And then I thought to myself, “It’s too bad no one will ever see it.”
Yeah, yeah, I know…. Here I am bad-mouthing tattoos all the while a cartoon giraffe is tattooed on the outside of my left calf. I am surely the worst kind of hypocrite. Hey, that’s fine by me.
But can you see the difference? I went on a Rainbow Quest, was painted by a band of 40 jungle warriors, and I danced with the famous Serengeti Rainbow Patrol giraffes and somehow — mysteriously and magically — ended up with a tattoo on my leg. To this day I have no idea how the tattoo got there. Can you see how different this is from picking out a design in some three-ring binder in a tattoo store? I mean, can you see how outrageously and radically different this is? Can you feel the difference in energy?

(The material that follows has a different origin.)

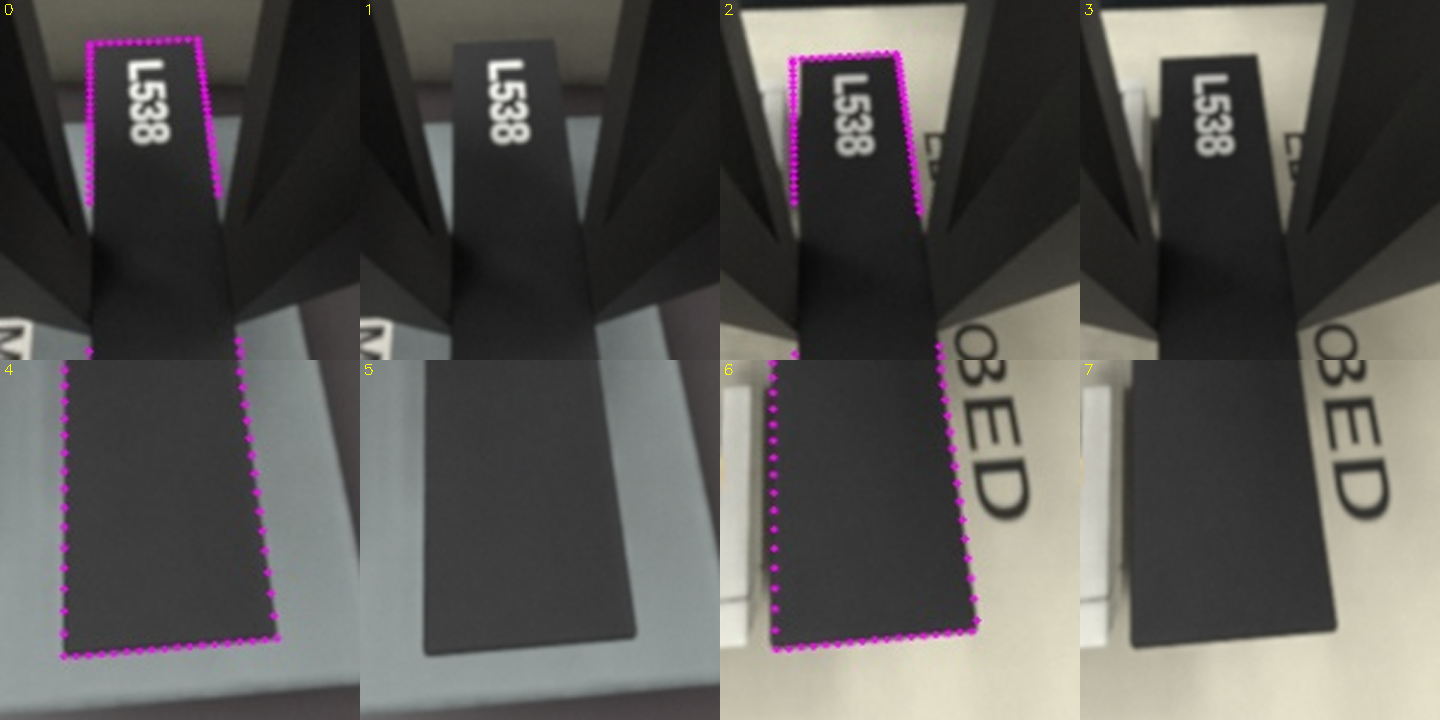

I only have one other tattoo and I can’t talk about that. Suffice it to say that, like the cartoon giraffe on my left leg, it just came to me. I seemed to have no say in the matter. Sometimes when cartoon figures come nothing can stop them. They are just there in the morning. And nothing is ever the same. Know what I mean?
Like I said, our skin is an organ. It amazes me how so many people abuse their skin. I guess I shouldn’t be surprised. After all, people abuse their other organs just as much. How many people abuse their livers with steady infusions of alcohol? How many people abuse their lungs by smoking non-organic, additive-laced tobacco? How many people abuse their eyeballs by working in bad lighting? How many people abuse their hearts by withholding love? Humans are a very strange species. I can’t think of any animal who abuses its own organs like humans do.
I try to love all my organs. They seem to function much better when saturated with love and mojo. For our skin to be healthy it needs lots of sunshine (on all parts). It also needs air. It is very, very important to be naked for long periods of time. This is not only important for the health of our skin but also for our mental health. I avoid letting anything touch my skin that is not natural. I never use pharmaceutical creams and ointments and I never wear make-up. Deodorants and antiperspirants never, ever touch my skin. I try to avoid touching any metal to my body. The only jewelry I ever wear are certain mojo objects and these are all 100% natural materials. Wristwatches, beepers, or cell phones are not allowed in my electromagnetic field.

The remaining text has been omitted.